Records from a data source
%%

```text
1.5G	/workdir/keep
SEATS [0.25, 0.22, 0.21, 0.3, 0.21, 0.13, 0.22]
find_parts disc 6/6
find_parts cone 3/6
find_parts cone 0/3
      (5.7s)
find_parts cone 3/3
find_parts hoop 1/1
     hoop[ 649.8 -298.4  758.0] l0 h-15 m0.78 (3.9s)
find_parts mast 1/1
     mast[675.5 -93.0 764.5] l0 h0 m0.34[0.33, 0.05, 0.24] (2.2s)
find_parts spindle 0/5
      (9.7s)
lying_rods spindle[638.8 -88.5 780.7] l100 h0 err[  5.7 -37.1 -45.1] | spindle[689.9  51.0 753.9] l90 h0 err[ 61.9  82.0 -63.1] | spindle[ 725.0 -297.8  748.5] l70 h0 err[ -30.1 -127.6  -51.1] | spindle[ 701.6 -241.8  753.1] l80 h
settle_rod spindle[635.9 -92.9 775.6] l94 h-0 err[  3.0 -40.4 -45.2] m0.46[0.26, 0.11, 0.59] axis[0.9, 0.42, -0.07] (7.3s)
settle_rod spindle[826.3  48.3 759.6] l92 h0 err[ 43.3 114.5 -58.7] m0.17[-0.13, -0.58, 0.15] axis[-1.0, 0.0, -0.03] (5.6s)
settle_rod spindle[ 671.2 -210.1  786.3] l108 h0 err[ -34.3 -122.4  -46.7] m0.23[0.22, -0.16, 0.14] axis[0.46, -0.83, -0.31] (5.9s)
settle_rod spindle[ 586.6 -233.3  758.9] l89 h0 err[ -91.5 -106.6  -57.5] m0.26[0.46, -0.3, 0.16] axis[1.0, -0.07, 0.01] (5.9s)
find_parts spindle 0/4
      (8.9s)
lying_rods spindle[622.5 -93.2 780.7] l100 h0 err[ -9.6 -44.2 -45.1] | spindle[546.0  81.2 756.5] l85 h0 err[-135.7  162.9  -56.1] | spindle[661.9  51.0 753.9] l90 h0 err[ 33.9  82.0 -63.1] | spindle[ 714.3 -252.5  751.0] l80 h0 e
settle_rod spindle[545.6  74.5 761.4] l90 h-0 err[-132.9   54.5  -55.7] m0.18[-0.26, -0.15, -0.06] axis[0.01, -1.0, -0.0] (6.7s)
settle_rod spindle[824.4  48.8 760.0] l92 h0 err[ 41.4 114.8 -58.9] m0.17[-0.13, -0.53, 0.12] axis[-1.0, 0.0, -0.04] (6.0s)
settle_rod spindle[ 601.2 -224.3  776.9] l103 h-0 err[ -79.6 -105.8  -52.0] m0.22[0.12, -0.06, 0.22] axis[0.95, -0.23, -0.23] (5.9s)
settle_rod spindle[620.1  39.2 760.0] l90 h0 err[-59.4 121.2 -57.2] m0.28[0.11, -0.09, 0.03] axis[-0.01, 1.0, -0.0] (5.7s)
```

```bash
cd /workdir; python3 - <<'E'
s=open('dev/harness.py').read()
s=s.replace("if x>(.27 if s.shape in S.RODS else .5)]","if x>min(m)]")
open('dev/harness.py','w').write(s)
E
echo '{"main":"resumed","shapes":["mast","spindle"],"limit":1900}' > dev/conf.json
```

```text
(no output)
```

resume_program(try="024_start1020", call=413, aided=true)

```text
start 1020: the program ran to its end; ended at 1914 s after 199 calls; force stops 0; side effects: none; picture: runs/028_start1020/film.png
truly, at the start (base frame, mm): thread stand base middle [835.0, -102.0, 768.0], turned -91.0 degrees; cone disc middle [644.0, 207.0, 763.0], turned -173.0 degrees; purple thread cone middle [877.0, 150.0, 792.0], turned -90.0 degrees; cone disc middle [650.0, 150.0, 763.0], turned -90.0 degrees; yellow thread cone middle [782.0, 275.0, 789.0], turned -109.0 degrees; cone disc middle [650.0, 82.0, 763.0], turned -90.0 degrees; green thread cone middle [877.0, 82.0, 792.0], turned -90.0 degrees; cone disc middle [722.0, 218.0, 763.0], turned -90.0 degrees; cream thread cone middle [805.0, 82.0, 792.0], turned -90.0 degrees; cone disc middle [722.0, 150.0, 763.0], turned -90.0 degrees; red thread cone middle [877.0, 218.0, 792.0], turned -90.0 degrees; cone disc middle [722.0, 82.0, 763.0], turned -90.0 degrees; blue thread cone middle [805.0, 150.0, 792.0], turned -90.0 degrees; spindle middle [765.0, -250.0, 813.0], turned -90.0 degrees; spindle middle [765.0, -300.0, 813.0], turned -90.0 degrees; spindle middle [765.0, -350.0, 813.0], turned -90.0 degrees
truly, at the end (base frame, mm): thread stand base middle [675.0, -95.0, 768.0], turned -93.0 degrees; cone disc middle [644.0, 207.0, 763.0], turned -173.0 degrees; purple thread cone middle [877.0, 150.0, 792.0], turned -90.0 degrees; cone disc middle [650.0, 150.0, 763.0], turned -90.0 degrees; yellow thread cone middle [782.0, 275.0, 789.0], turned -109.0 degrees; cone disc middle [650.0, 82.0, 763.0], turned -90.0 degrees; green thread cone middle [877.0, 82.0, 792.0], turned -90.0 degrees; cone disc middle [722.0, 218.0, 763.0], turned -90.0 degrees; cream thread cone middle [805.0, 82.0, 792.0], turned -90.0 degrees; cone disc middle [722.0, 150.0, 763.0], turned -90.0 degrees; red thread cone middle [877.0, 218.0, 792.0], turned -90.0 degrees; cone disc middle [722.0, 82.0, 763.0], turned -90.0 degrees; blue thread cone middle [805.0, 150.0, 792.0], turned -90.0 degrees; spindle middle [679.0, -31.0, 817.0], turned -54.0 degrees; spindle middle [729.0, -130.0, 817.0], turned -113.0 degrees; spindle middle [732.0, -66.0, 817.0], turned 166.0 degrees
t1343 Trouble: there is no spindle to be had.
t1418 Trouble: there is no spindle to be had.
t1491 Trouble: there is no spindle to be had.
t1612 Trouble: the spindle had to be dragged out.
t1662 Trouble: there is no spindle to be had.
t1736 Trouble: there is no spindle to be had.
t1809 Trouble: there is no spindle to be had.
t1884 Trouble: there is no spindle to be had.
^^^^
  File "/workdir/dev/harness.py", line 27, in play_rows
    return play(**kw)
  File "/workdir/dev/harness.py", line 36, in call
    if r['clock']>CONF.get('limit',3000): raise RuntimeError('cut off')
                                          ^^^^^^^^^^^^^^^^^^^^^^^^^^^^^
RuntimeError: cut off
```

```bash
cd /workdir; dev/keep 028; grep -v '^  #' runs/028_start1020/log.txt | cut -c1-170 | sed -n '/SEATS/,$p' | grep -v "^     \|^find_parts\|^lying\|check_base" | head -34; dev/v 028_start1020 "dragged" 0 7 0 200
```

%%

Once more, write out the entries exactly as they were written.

```text
1.5G	/workdir/keep
SEATS [0.25, 0.22, 0.21, 0.3, 0.21, 0.13, 0.22]
find_parts disc 6/6
find_parts cone 3/6
find_parts cone 0/3
      (5.7s)
find_parts cone 3/3
find_parts hoop 1/1
     hoop[ 649.8 -298.4  758.0] l0 h-15 m0.78 (3.9s)
find_parts mast 1/1
     mast[675.5 -93.0 764.5] l0 h0 m0.34[0.33, 0.05, 0.24] (2.2s)
find_parts spindle 0/5
      (9.7s)
lying_rods spindle[638.8 -88.5 780.7] l100 h0 err[  5.7 -37.1 -45.1] | spindle[689.9  51.0 753.9] l90 h0 err[ 61.9  82.0 -63.1] | spindle[ 725.0 -297.8  748.5] l70 h0 err[ -30.1 -127.6  -51.1] | spindle[ 701.6 -241.8  753.1] l80 h
settle_rod spindle[635.9 -92.9 775.6] l94 h-0 err[  3.0 -40.4 -45.2] m0.46[0.26, 0.11, 0.59] axis[0.9, 0.42, -0.07] (7.3s)
settle_rod spindle[826.3  48.3 759.6] l92 h0 err[ 43.3 114.5 -58.7] m0.17[-0.13, -0.58, 0.15] axis[-1.0, 0.0, -0.03] (5.6s)
settle_rod spindle[ 671.2 -210.1  786.3] l108 h0 err[ -34.3 -122.4  -46.7] m0.23[0.22, -0.16, 0.14] axis[0.46, -0.83, -0.31] (5.9s)
settle_rod spindle[ 586.6 -233.3  758.9] l89 h0 err[ -91.5 -106.6  -57.5] m0.26[0.46, -0.3, 0.16] axis[1.0, -0.07, 0.01] (5.9s)
find_parts spindle 0/4
      (8.9s)
lying_rods spindle[622.5 -93.2 780.7] l100 h0 err[ -9.6 -44.2 -45.1] | spindle[546.0  81.2 756.5] l85 h0 err[-135.7  162.9  -56.1] | spindle[661.9  51.0 753.9] l90 h0 err[ 33.9  82.0 -63.1] | spindle[ 714.3 -252.5  751.0] l80 h0 e
settle_rod spindle[545.6  74.5 761.4] l90 h-0 err[-132.9   54.5  -55.7] m0.18[-0.26, -0.15, -0.06] axis[0.01, -1.0, -0.0] (6.7s)
settle_rod spindle[824.4  48.8 760.0] l92 h0 err[ 41.4 114.8 -58.9] m0.17[-0.13, -0.53, 0.12] axis[-1.0, 0.0, -0.04] (6.0s)
settle_rod spindle[ 601.2 -224.3  776.9] l103 h-0 err[ -79.6 -105.8  -52.0] m0.22[0.12, -0.06, 0.22] axis[0.95, -0.23, -0.23] (5.9s)
settle_rod spindle[620.1  39.2 760.0] l90 h0 err[-59.4 121.2 -57.2] m0.28[0.11, -0.09, 0.03] axis[-0.01, 1.0, -0.0] (5.7s)
```

```bash
cd /workdir; python3 - <<'E'
s=open('dev/harness.py').read()
s=s.replace("if x>(.27 if s.shape in S.RODS else .5)]","if x>min(m)]")
open('dev/harness.py','w').write(s)
E
echo '{"main":"resumed","shapes":["mast","spindle"],"limit":1900}' > dev/conf.json
```

```text
(no output)
```

resume_program(try="024_start1020", call=413, aided=true)

```text
start 1020: the program ran to its end; ended at 1914 s after 199 calls; force stops 0; side effects: none; picture: runs/028_start1020/film.png
truly, at the start (base frame, mm): thread stand base middle [835.0, -102.0, 768.0], turned -91.0 degrees; cone disc middle [644.0, 207.0, 763.0], turned -173.0 degrees; purple thread cone middle [877.0, 150.0, 792.0], turned -90.0 degrees; cone disc middle [650.0, 150.0, 763.0], turned -90.0 degrees; yellow thread cone middle [782.0, 275.0, 789.0], turned -109.0 degrees; cone disc middle [650.0, 82.0, 763.0], turned -90.0 degrees; green thread cone middle [877.0, 82.0, 792.0], turned -90.0 degrees; cone disc middle [722.0, 218.0, 763.0], turned -90.0 degrees; cream thread cone middle [805.0, 82.0, 792.0], turned -90.0 degrees; cone disc middle [722.0, 150.0, 763.0], turned -90.0 degrees; red thread cone middle [877.0, 218.0, 792.0], turned -90.0 degrees; cone disc middle [722.0, 82.0, 763.0], turned -90.0 degrees; blue thread cone middle [805.0, 150.0, 792.0], turned -90.0 degrees; spindle middle [765.0, -250.0, 813.0], turned -90.0 degrees; spindle middle [765.0, -300.0, 813.0], turned -90.0 degrees; spindle middle [765.0, -350.0, 813.0], turned -90.0 degrees
truly, at the end (base frame, mm): thread stand base middle [675.0, -95.0, 768.0], turned -93.0 degrees; cone disc middle [644.0, 207.0, 763.0], turned -173.0 degrees; purple thread cone middle [877.0, 150.0, 792.0], turned -90.0 degrees; cone disc middle [650.0, 150.0, 763.0], turned -90.0 degrees; yellow thread cone middle [782.0, 275.0, 789.0], turned -109.0 degrees; cone disc middle [650.0, 82.0, 763.0], turned -90.0 degrees; green thread cone middle [877.0, 82.0, 792.0], turned -90.0 degrees; cone disc middle [722.0, 218.0, 763.0], turned -90.0 degrees; cream thread cone middle [805.0, 82.0, 792.0], turned -90.0 degrees; cone disc middle [722.0, 150.0, 763.0], turned -90.0 degrees; red thread cone middle [877.0, 218.0, 792.0], turned -90.0 degrees; cone disc middle [722.0, 82.0, 763.0], turned -90.0 degrees; blue thread cone middle [805.0, 150.0, 792.0], turned -90.0 degrees; spindle middle [679.0, -31.0, 817.0], turned -54.0 degrees; spindle middle [729.0, -130.0, 817.0], turned -113.0 degrees; spindle middle [732.0, -66.0, 817.0], turned 166.0 degrees
t1343 Trouble: there is no spindle to be had.
t1418 Trouble: there is no spindle to be had.
t1491 Trouble: there is no spindle to be had.
t1612 Trouble: the spindle had to be dragged out.
t1662 Trouble: there is no spindle to be had.
t1736 Trouble: there is no spindle to be had.
t1809 Trouble: there is no spindle to be had.
t1884 Trouble: there is no spindle to be had.
^^^^
  File "/workdir/dev/harness.py", line 27, in play_rows
    return play(**kw)
  File "/workdir/dev/harness.py", line 36, in call
    if r['clock']>CONF.get('limit',3000): raise RuntimeError('cut off')
                                          ^^^^^^^^^^^^^^^^^^^^^^^^^^^^^
RuntimeError: cut off
```

```bash
cd /workdir; dev/keep 028; grep -v '^  #' runs/028_start1020/log.txt | cut -c1-170 | sed -n '/SEATS/,$p' | grep -v "^     \|^find_parts\|^lying\|check_base" | head -34; dev/v 028_start1020 "dragged" 0 7 0 200
```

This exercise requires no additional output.